Sunday, May 31, 2009

Alum Kenneth Kahn, Attorney and "The Carny Kid" author dies at 66.

A Lincoln alum, Kenneth Kahn, died Wednesday in Peru, as reported today in the L.A. Times. Kenneth retired as a full-time attorney earlier this year and was in Peru as part if his desire to fulfill travel dreams to South America. The Times obituary states that he suffered massive injuries as a result of a fall while mountain climbing and died in a hospital. He was 66. "Kenneth Kahn dies at 66; L.A. defense attorney moonlighted as a comedian," L.A. Times, May 31, 2009.,0,2040913.story

You can read the L.A. Times obituary by Dennis McLellan, linked above, for a very enlightening review of Kenneth’s past. He had represented several notable defendants during his career as a criminal defense attorney, including the real-life Andrew Daulton Lee, from the movie, “The Falcon and the Snowman," with Sean Penn as that character. The L.A. Times also noted that he was a comedian, too, which was a part of Kenneth's life that was completely unknown to me.
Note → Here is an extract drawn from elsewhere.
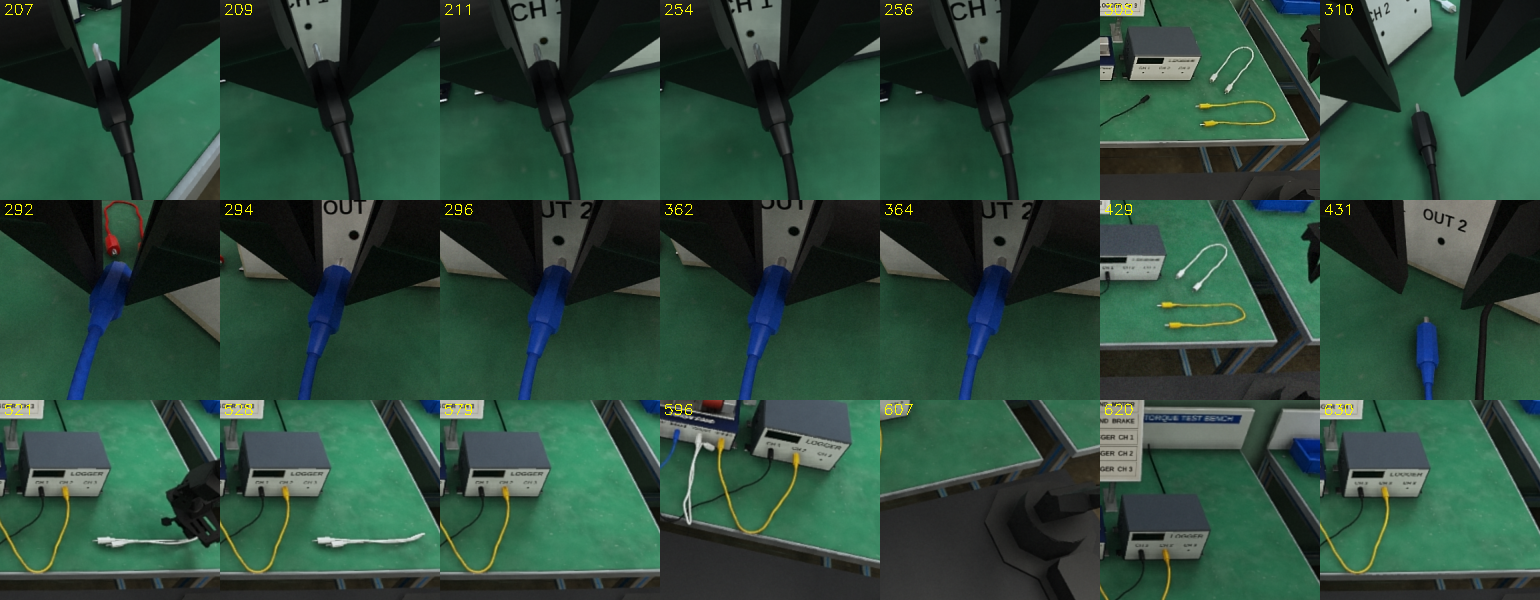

I did not know Kenneth while I was a student at Lincoln, since he was there many years before I ever came, a graduate of the '59 or '60 classes, I'd guess. I did not ever get to know him well on a personal level, but I remember meeting Kenneth from his participation a few years back while he was active in the Alumni Association activities. He returned to Lincoln on Career Days to tell students of his past that included attending Lincoln High and living in the Ramona Gardens housing project. Kenneth was very absorbed in that task and his goal was to affect students lives, many of whom might be the so-called “at risk” students, to motivate them to succeed. All this and more was related in the book he wrote, “The Carny Kid: The Survival of a Young Thief,” (2005). The title came from his experience working at a carnival for a time during his younger years.

I remember Kenneth one time during an address he made to the alumni, describing some of what he put into his book, a summary of his life that included a home life with troubled and missing parents and drug addiction. He said that he found some relief from the problems in his life by being in school and becoming involved in activities there. His obituary lists many details of his experiences. He mentioned one former LHS teacher, Raymond Lopez, as one big influence on his life, too. I remember Mr. Lopez at school in my days, too, with a pencil behind his ear, working with journalism or leadership classes. In later years, Mr. Lopez, also an LHS alum, came to alumni school events to share his experiences.

Kenneth returned to the LHS campus during that period to speak to students and show them that they could accomplish much for themselves regardless of their surrounding circumstances. He funded awards for Lincoln students and he was among the speakers during the graduation in June. That year was 2005, if I recall correctly. The other thing that I remember about that graduation was, and others in attendance probably remember, too, that he was particularly annoyed by the seated graduates who continued to produce and bat these "99-Cents Store" beach balls during his presentation, creating a notable distraction.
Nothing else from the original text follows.